The biggest problem with Kotlin is also it's biggest strength: excellent interop with Java. This means that you can use all of the Java libraries...but that also makes writing new libraries in idiomatic Kotlin unnecessary, so you're going to get less of them, and have to use a lot of crummy old Java APIs.
Try Kotlin with the Spring Boot framework. I view Spring Boot as the Rails of the Java world and the Spring team has done a lot of work lately on Kotlin compatibility and idiomatic APIs.
This week I’ve been porting one of my Spring Boot apps to Kotlin and that was a great experience.
The only thing I’m waiting for is good reactive drivers for Postgres and then you can go with their new reactor based apis instead of the older one-thread per request Spring MVC.
This is a good point.
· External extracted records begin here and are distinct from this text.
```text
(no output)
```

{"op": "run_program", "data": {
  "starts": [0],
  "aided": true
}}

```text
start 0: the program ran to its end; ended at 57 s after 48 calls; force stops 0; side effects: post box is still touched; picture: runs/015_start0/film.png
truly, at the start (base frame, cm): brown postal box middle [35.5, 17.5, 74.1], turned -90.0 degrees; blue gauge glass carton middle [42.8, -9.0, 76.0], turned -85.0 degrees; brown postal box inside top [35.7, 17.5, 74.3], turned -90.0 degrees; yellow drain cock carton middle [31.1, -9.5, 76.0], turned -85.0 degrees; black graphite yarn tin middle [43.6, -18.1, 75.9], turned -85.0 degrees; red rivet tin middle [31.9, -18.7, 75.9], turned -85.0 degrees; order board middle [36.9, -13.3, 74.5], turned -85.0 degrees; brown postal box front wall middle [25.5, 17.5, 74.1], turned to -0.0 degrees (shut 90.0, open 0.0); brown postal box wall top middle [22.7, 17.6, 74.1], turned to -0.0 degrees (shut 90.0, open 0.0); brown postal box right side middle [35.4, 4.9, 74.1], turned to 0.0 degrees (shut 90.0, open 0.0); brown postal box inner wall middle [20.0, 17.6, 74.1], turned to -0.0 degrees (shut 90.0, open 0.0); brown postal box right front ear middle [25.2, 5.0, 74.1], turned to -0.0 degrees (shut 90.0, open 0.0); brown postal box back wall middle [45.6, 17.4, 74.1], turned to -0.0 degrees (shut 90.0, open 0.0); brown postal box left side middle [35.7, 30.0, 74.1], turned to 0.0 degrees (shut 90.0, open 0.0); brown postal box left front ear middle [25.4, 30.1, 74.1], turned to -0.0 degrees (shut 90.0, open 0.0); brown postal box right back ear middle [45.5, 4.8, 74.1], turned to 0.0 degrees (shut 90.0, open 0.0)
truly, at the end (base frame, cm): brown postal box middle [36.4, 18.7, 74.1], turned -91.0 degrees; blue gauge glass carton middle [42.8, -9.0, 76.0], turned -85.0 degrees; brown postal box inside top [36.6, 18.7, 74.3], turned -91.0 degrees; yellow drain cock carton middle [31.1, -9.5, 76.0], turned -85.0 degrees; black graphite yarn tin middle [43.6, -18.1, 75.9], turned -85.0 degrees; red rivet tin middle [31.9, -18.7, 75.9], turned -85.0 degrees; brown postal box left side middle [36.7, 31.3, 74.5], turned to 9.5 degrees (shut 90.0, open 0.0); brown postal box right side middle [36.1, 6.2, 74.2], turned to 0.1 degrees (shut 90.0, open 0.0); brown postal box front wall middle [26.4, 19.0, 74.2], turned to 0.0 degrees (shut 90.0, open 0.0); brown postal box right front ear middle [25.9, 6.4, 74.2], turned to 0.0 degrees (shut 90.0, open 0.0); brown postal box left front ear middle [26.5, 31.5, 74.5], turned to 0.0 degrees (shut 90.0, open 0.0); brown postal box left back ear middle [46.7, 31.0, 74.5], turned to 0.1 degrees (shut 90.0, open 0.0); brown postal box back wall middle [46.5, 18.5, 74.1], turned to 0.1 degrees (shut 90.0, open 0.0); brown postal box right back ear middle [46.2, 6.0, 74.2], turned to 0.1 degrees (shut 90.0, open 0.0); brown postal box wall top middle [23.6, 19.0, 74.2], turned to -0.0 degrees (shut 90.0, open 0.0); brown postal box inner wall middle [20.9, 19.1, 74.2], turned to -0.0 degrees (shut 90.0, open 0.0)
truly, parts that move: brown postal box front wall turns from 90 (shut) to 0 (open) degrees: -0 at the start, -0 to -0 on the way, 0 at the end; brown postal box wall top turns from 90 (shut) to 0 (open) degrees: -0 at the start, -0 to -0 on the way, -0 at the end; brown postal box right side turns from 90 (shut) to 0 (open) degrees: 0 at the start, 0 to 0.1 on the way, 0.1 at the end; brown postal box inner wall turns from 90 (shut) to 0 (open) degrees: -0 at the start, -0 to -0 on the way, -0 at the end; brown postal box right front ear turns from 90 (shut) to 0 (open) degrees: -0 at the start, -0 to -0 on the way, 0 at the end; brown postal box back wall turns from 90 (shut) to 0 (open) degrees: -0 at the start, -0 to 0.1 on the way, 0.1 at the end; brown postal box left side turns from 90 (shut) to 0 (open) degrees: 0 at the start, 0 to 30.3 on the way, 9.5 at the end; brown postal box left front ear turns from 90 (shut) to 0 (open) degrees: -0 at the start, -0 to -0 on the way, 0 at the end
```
I haven't used Spring in forever, so I don't know if/how it takes advantage of any modern Java features, but I could see Java 8/9/10 and (a framework like) Spring being pleasant and productive.
The Spring and Spring Boot teams have done a lot of work on this. IIRC Spring Boot 2.1 is compatible up until Java 11, and Java 12 support should be in 2.2.
Some API's are adapted to take advantage of modern Java features like for example JPA repositories that can return Optional<T> for single row queries and Stream<T> for multi row queries. Some API's have been improved with functional equivalents.
If you combine this with Kotlin you get all the power of the Spring framework together with excellent nullability checks and modern language features that Kotlin brings to the table.